Iriyise become the Aiyero ideal and Ofeyi’s search for her comes his pursuit of
it. In face of formidable hostile forces ofeyi relentlessly carries on his
search.
Meanwhile the Cartel lets
loose violence on a large scale but is resisted by the Alyero forces under the
leadership of the Dentist, the alter-ego of Ofeyi. During the course of his
search for Iriyise Ofeyi comes into contact with many dormant progressive
forces and enlists their support for the Aiyero cause. They include the Indian
doctor Ramath too. On the last leg of his search Ofeyi finds himself a prisoner
at Temoko where he also spots Iriyise. After winning over the prison keeper Suberu
to his ideal and with the help of his friends he manages to smuggle the
comatose Iriyise out of the prison.
Thus we find the
intellectual at the end of the novel not as a lonely individual struggling to
break the fetters of the oppressive system but armed with an ideal which has
been tested and found effective and supported by a faithful army of progressive
minded people. No evil force, however powerful, can now deter him from
revolutionizing African life on the lines of the Aiyero model.
Soyinka’s fictional
version of the Nigerian reality and the faith he reposes in the infinite
possibilities of the intellectuals for social regeneration through revolution
hark back to his personal experience. Like the ‘interpreters’ he himself
underwent the different stages of intellectual development. And during the
years before he wrote the second novel he actively participated in popular
movements through his ‘Third Force’ - an experience which parallels with
Ofeyi’s - for which he had to serve two excruciating prison terms.
Notes:
1 Whole Soyinka, “This Past Must Address Its Present”, Mainstream, No.16
(Jan. 1987), p.18.
2 Chinua Achebe, “The Writer and the Biafran Cause”, in his Morning Yet On
Creation Day (London: Heinemann, 1975), p.82.

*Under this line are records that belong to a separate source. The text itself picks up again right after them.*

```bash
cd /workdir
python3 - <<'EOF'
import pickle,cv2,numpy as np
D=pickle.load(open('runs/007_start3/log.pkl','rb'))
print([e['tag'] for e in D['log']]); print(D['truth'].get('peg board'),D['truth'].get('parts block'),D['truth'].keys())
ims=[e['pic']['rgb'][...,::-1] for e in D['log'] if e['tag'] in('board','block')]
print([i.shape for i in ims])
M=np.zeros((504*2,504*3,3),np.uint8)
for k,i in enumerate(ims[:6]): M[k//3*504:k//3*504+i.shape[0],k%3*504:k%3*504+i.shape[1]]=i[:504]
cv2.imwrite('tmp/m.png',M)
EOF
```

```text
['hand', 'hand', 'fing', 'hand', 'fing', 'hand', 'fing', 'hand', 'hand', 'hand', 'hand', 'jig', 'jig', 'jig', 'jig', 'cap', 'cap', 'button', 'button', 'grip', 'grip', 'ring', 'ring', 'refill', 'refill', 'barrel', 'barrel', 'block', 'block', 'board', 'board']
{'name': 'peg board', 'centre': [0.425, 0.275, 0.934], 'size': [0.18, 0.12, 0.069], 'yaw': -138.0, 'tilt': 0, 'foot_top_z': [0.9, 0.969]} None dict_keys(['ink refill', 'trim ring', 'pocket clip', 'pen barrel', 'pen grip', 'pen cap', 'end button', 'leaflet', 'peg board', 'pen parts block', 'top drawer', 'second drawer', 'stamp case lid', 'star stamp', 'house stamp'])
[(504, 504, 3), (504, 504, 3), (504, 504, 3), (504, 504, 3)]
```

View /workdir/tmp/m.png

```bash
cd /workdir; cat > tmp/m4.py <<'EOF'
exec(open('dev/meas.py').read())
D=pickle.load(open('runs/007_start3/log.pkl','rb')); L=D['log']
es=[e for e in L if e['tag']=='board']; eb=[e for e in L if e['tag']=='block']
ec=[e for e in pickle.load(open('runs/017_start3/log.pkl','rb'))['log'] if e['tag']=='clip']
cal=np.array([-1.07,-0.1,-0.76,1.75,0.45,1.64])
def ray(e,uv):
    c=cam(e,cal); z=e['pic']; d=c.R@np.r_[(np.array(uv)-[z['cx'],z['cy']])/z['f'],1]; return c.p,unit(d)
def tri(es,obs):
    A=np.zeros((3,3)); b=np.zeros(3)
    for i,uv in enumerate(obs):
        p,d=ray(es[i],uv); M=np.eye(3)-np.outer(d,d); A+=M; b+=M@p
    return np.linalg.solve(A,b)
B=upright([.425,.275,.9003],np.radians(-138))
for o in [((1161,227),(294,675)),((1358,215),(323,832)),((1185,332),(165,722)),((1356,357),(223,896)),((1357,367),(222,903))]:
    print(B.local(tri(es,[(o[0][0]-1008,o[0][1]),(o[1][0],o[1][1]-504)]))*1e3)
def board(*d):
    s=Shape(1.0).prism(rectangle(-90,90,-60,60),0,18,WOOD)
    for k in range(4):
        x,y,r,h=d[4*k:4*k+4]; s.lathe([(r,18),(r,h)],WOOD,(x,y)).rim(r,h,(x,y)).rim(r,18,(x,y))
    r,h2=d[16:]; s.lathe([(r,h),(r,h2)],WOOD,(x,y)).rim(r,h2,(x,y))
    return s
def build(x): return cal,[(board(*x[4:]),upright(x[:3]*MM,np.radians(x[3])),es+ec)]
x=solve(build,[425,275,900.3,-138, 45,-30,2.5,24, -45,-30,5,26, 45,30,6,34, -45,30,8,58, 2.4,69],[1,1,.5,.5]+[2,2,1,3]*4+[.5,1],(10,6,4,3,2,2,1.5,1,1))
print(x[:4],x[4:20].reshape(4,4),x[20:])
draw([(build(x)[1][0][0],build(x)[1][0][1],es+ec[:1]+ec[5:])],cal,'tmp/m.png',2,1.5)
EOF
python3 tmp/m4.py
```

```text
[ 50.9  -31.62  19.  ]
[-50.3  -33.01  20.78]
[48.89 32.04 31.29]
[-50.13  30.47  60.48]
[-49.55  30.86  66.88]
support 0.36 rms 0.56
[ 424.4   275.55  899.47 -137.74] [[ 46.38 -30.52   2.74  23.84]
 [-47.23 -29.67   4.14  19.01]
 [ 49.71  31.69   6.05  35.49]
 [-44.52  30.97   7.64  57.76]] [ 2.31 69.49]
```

3 Wole Soyinka, Op.cit., p.19.
4 Ibid.
5 Frantz Fanon, The Wretched of the Earth (Harmondsworth: Penguin,
1982), p.179.
6 Wole Soyinka, The Interpreters (London: Heinemann, 1970), p.14.
7 Gerald Moore, Wole Soyinka (London: Evens Brother Ltd., 1971), p.
80.
8 Wole Soyinka, Season of Anomy (London: Thomas Nelson, 1980), p. 9.
9 Juliet okonkwo, “The Essential Unity of Soyinka’s The Interpreters and
Season of Anomy’, African Literature Today, No.11 (1980), p. 118.